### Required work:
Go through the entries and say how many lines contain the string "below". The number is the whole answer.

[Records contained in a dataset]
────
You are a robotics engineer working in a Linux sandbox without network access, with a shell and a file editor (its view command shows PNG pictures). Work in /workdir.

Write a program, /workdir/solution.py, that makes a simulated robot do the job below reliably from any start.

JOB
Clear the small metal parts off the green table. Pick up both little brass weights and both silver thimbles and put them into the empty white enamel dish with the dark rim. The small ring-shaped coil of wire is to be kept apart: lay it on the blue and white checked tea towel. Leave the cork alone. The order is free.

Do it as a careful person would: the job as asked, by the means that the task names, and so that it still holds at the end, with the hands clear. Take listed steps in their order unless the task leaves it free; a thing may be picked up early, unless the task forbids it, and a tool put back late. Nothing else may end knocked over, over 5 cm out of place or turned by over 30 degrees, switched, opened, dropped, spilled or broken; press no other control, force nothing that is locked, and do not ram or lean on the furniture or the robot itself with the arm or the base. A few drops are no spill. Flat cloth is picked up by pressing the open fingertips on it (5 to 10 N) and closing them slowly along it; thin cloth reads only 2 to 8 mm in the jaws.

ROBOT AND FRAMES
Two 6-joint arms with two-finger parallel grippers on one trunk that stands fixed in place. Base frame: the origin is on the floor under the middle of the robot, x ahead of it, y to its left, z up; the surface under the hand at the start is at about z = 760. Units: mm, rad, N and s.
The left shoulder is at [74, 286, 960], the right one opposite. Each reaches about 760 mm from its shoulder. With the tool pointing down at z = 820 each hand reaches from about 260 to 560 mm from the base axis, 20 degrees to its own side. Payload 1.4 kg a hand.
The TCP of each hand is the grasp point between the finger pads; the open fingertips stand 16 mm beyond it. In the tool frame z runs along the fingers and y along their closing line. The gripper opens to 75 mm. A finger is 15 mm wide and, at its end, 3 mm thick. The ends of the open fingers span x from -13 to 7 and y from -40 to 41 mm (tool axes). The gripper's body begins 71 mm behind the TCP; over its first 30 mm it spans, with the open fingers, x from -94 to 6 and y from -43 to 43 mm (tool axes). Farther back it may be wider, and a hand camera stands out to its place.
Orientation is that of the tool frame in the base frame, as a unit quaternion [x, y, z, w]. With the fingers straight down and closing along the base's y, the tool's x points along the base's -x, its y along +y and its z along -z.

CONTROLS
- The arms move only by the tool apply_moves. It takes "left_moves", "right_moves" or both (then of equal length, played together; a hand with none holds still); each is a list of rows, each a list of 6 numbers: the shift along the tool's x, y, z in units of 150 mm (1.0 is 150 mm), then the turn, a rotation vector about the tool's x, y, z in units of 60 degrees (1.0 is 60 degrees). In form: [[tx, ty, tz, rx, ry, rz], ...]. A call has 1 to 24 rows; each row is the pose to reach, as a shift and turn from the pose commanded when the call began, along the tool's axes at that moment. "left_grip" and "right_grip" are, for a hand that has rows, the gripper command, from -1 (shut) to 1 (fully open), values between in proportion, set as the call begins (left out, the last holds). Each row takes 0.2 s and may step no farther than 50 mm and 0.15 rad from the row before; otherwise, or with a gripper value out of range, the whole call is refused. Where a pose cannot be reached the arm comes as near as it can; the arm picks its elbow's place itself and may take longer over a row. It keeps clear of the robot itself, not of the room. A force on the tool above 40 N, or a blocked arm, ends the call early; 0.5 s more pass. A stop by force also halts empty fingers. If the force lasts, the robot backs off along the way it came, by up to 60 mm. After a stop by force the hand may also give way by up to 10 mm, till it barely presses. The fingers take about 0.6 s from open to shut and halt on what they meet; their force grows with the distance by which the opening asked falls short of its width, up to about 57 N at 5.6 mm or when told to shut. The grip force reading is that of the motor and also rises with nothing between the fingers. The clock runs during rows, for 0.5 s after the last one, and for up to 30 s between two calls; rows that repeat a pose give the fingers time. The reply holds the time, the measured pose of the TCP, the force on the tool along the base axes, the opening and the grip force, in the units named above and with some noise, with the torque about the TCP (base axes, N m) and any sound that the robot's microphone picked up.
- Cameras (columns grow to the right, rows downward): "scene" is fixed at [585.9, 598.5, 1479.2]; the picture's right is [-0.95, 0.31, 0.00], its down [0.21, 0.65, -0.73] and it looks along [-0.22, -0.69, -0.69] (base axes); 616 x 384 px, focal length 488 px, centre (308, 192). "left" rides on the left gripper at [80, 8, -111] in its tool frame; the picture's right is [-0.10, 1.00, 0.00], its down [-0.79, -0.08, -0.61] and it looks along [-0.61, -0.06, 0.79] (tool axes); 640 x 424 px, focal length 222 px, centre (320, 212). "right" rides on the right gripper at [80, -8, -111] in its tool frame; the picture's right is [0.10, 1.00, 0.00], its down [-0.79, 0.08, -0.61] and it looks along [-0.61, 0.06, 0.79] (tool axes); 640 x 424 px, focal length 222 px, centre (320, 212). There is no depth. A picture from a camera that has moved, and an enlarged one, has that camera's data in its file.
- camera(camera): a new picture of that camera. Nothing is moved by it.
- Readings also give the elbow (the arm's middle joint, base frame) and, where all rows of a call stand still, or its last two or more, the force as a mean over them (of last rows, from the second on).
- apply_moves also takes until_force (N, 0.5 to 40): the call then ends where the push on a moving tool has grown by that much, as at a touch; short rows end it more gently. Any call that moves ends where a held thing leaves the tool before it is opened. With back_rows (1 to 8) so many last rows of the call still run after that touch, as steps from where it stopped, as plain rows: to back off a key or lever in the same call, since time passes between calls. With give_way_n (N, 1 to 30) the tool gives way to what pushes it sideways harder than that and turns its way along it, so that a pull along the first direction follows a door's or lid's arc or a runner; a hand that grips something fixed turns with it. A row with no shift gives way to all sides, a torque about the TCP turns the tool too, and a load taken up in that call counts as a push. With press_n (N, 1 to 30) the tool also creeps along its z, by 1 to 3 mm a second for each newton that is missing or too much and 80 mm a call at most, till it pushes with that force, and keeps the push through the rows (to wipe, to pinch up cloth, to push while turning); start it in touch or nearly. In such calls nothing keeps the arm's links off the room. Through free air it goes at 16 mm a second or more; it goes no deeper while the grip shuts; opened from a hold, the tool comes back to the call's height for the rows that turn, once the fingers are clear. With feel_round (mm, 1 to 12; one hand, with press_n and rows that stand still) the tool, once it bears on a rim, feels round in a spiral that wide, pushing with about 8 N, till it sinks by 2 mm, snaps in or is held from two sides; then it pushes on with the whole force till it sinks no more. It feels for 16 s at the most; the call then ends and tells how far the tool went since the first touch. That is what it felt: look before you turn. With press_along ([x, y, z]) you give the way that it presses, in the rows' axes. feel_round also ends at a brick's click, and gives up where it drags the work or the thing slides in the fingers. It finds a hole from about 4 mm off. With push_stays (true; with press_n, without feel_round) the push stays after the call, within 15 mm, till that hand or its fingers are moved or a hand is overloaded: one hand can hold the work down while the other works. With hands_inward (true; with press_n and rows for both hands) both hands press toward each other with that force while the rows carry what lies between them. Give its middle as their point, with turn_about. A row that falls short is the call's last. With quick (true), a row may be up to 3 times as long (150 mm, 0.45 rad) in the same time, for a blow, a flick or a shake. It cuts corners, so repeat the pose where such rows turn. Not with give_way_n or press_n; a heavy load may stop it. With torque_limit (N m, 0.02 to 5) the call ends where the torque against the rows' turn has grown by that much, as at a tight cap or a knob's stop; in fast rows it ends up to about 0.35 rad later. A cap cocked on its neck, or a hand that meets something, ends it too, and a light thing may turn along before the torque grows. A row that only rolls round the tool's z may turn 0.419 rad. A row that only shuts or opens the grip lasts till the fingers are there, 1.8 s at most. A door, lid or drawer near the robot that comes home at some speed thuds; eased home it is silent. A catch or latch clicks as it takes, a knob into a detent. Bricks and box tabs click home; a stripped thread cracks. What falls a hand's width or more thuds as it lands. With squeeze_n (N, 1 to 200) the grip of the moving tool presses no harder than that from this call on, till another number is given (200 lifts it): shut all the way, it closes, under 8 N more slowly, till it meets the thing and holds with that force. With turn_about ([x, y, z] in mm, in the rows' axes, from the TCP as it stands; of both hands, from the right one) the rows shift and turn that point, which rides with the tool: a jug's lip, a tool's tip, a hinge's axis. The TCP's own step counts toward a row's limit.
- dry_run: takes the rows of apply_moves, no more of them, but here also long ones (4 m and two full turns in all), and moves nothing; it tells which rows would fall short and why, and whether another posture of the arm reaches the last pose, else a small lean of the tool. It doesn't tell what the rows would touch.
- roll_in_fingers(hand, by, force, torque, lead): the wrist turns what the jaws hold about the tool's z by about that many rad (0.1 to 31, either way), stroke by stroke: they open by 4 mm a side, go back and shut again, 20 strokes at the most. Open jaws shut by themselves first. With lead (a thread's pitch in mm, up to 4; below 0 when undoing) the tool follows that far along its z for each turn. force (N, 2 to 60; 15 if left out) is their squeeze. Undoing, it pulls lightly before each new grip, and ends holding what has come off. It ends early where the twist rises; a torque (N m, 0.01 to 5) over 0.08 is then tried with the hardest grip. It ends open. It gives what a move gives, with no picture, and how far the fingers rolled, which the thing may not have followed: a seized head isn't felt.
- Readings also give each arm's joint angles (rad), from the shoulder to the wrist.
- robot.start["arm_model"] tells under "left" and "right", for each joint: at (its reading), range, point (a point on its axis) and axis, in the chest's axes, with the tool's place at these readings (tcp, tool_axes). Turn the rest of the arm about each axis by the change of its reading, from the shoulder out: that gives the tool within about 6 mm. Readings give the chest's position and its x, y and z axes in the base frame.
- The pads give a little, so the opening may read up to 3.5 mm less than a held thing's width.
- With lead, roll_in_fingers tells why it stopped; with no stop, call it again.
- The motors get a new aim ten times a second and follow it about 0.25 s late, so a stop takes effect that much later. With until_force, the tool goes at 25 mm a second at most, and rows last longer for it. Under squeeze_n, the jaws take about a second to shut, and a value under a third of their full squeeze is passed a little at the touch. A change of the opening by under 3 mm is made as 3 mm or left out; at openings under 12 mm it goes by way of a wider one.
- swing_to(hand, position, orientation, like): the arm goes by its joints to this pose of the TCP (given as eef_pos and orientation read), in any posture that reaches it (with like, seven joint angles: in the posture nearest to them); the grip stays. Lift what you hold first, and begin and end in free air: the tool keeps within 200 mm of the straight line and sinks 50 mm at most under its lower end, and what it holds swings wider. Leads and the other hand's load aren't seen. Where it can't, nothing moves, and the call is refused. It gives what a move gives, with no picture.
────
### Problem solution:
2